George Steiner, Martin Heidegger, Paris, Flammarion, 2008
Desde sempre se construíram muros, primeiro para nos defender das invasões, proteger as nossas vidas, as nossas terras e os nossos bens. Só mais tarde é que outros tipos de muros se construíram. Se depois do muro de Berlim, estes muros impregnados de ideologia política e de opções de políticas internas começaram a proliferar sob o olhar impassível da ONU e das suas recentes e inconsequentes resoluções, estes parecem estar ancorados numa ideia de algo que sempre foi utópico, mas que paradoxalmente se afasta dos nossos textos fundadores e primordiais que apontam para a livre circulação dos seres humanos. Pois, nos mais conhecidos relatos utópicos, o espaço em que tal organização política e social é possível é sempre «entre muros», num espaço fechado.

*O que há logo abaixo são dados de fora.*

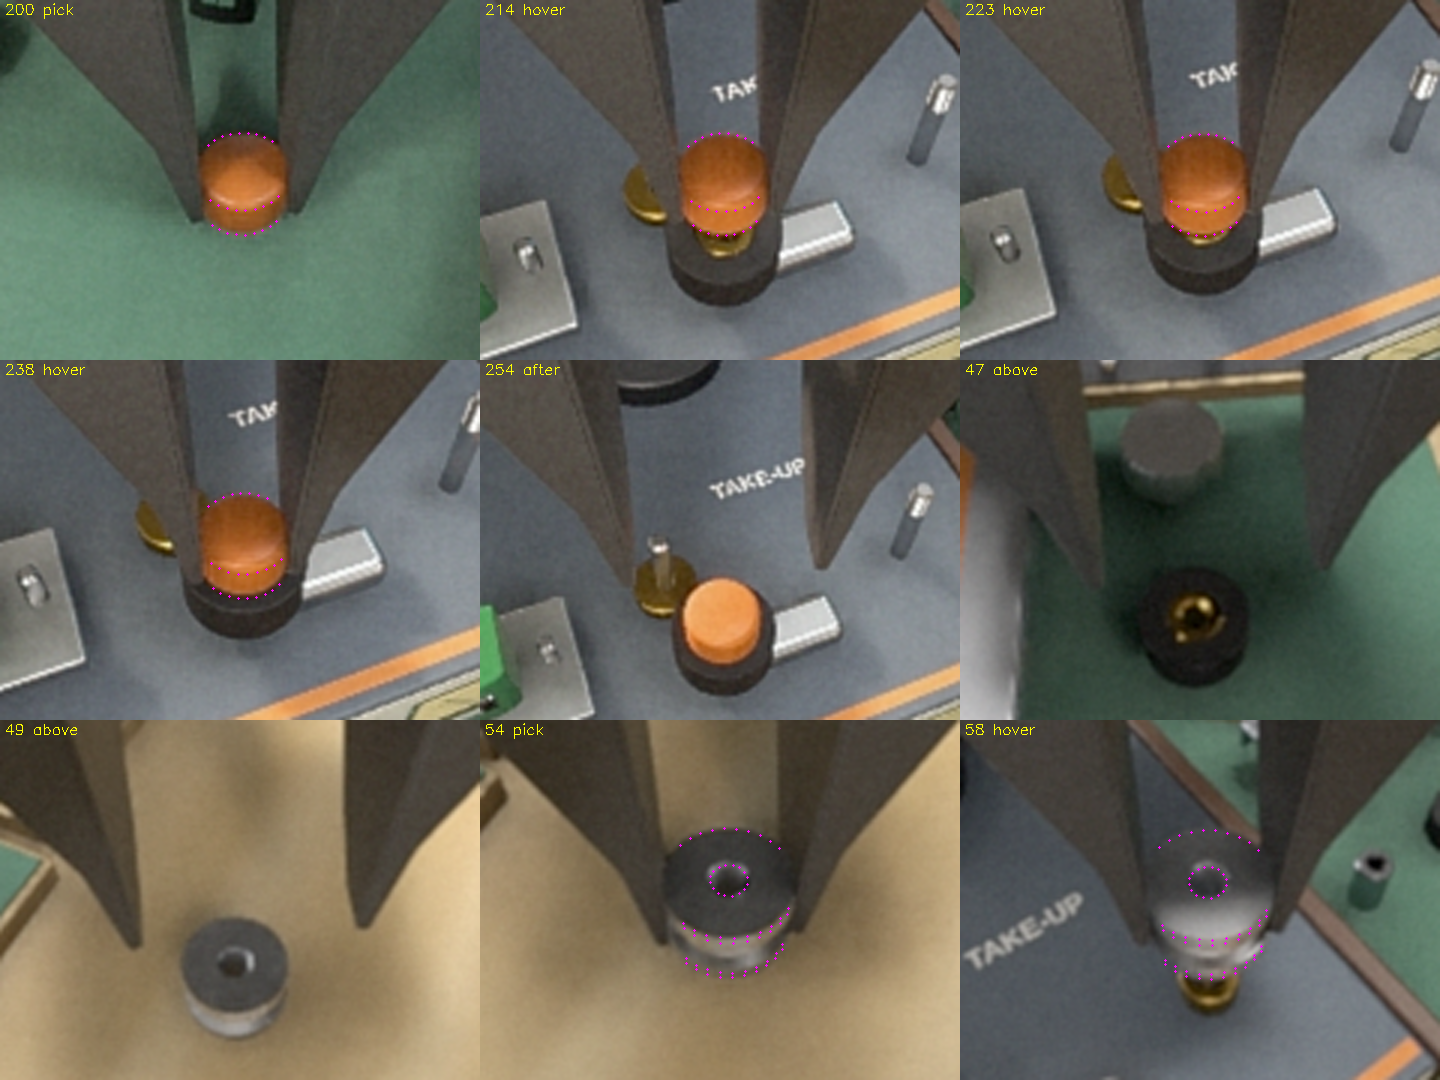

Hoje em dia, apesar da famigerada ou bendita mundialização, continua-se a criar e construir muros que sob a égide da política constrange, limita, espia e/ou proíbe a livre circulação do ser humano, mas desta vez, estas divisões são feitas de olhos digitais indiscretos, de betão, de arame farpado e até de areia. Basta lembrar: o muro israelita de 730 km, a projectada barreira americana de cerca de 1120 km, a linha verde em Chipre, os «no man’s land » da Coreia, do Nicarágua, o arame farpado em Ceuta e Melila e o muro de areia de cerca de 2000 km no Sara Ocidental[1]. Parece que os governos estão todos muito empenhados em proteger algo pouco claro, mas sempre apresentado como sendo a protecção dos seus cidadãos face a outros cidadãos que por vezes até podem ser cidadãos conterrâneos!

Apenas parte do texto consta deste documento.